Mr. Gould : We could have borne the length of the Secretary of State's speech if we had thought that it contained any substance and measured up to the seriousness of the issue.

The case for the poll tax was always, and only, that it would encourage and confirm accountability. In 1987 the right hon. and learned Member for Folkestone and Hythe (Mr. Howard), who, like so many other poll tax Ministers, seems to have moved on, said in a speech to the Associaton of District Councils :

"The Government has chosen the path of accountability. I personally believe that accountability is the key to any reform of local government finance. The first priority must be to restore the link between those who vote in local elections, those who use the local services provided and those who pay for those services."

We see there immediately a powerful hint of the true raison d'etre of the poll tax. It was meant to compel local authorities to load any supposedly additional spending on to the poll tax payer, who was then confidently expected to round on the local authority, when confronted with that high bill, and demand, without Government intervention, that local authority services should be cut. That was the theory and the principle. On the basis of that principle, it is hard to see why a power to cap should have been required.

In the early stages of the debate, the power was explained in the Green Paper as a purely transitional measure that was needed while the poll tax was running in parallel with the rates. It was only subsequently, in Committee, that the right hon. and learned Gentleman made it clear that he saw that such a power would be required to deal with local authorities which he described as reckless and irrational and out to prove some sort of distorted political point. It would be interesting to hear during the debate how many or how few authorities are believed to fall within that description.

Because of their confidence in accountability--that the poll tax payer would insist, when bills emerged hugely above the levels that had been promised, on a reduction in services--many members of the Conservative party remained pretty relaxed. There is a suspicion that some of them--I do not know why the right hon. Member for Cirencester and Tewkesbury (Mr. Ridley) comes to mind--welcomed the prospect of very high poll tax bills and saw them as yet another turn of the screw on recalcitrant local government. In their view, local government would again be cut down to size without direct Government intervention.

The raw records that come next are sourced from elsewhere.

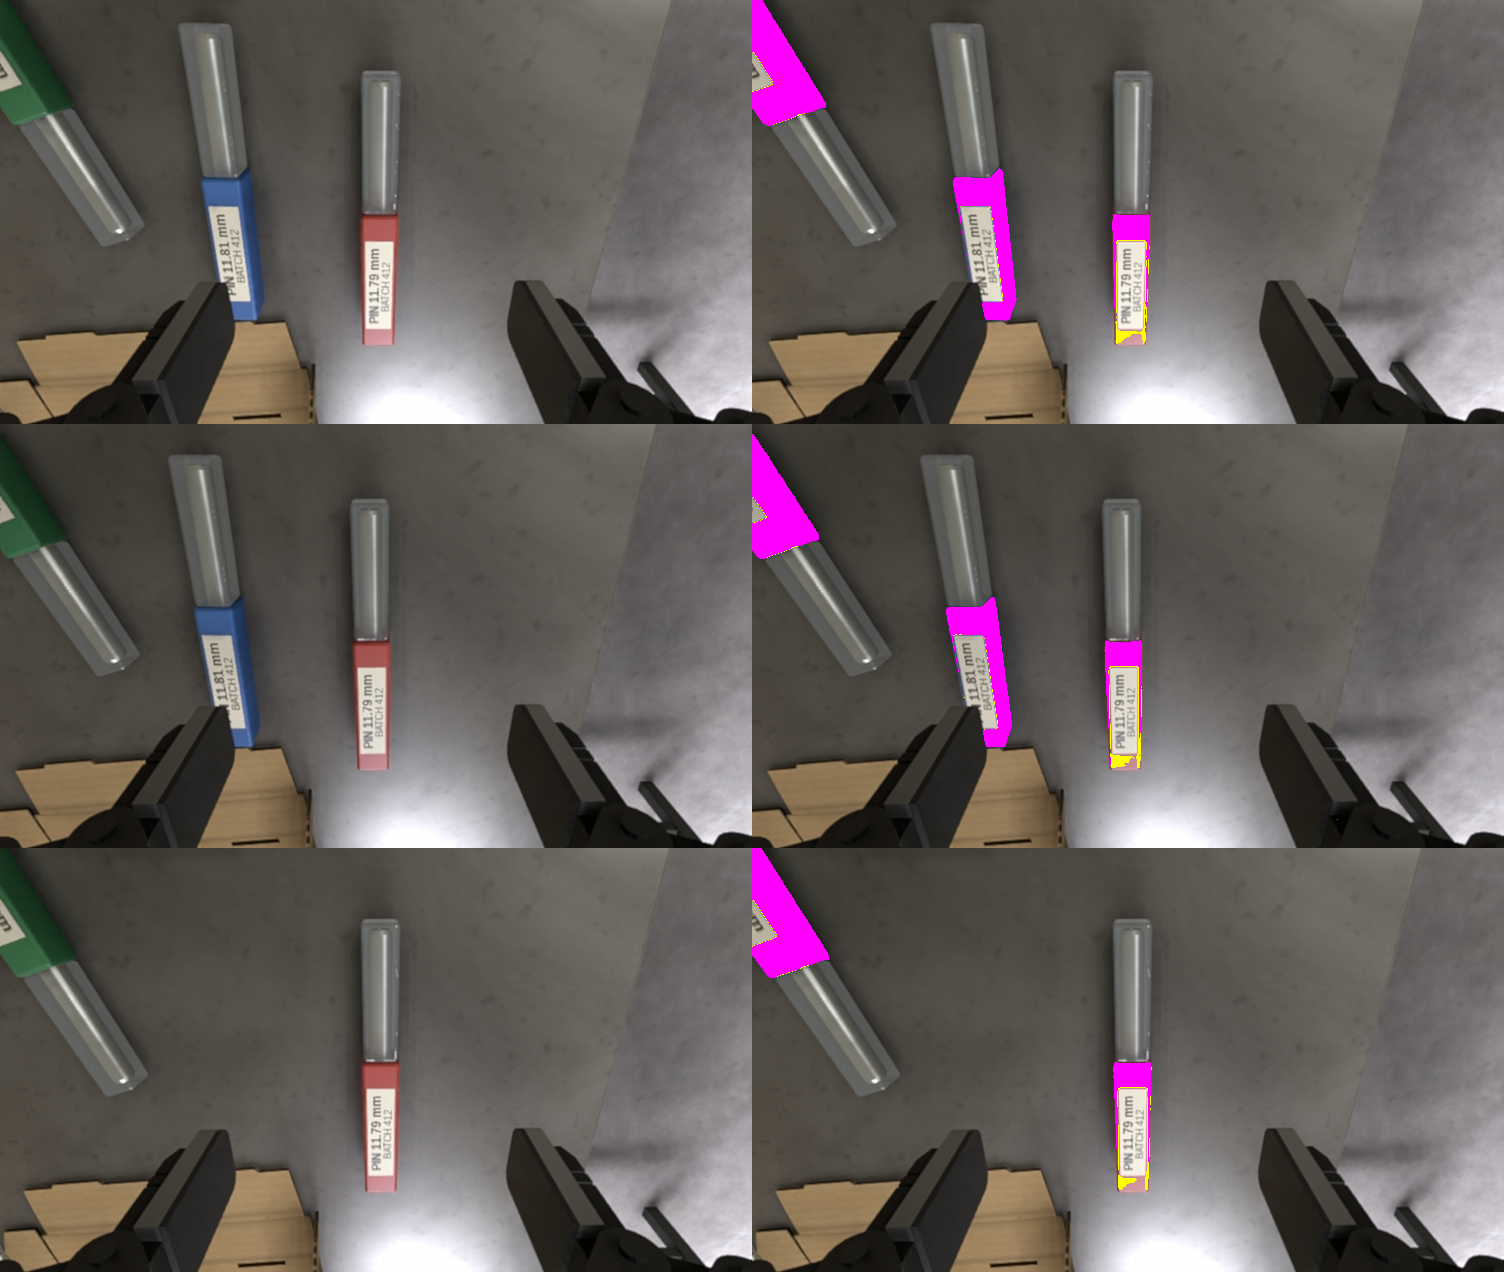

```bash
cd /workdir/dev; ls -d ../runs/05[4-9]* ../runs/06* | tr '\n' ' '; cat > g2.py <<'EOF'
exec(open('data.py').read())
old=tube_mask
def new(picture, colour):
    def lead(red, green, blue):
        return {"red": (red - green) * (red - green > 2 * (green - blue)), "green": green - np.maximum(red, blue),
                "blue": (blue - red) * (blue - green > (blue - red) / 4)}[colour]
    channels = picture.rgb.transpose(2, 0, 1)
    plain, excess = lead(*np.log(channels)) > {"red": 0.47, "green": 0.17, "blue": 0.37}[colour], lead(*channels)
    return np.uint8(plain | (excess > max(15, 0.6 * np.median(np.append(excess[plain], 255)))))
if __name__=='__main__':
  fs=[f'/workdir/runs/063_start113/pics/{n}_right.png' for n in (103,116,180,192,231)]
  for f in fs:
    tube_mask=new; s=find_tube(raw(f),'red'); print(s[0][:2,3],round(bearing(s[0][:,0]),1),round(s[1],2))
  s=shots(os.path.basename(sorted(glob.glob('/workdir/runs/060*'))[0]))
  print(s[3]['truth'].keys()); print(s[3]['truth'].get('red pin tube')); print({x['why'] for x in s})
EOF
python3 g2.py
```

The script was not, however, followed by everybody. To their eternal credit, many Conservative councillors, as well as councillors of other political parties, refused to play their part. They became alarmed by what they understood to be the significance of the poll tax for local authority services. Conservative Back-Bench Members of Parliament also became alarmed. That is why, in an amazing volte face, accountability was suddenly no longer the name of the game. What was urgently required was a measure to try to salvage something from the political wreckage. That is why accountability was thrown out of the window. There was no more talk of accountability ; what was required was a political rescue act.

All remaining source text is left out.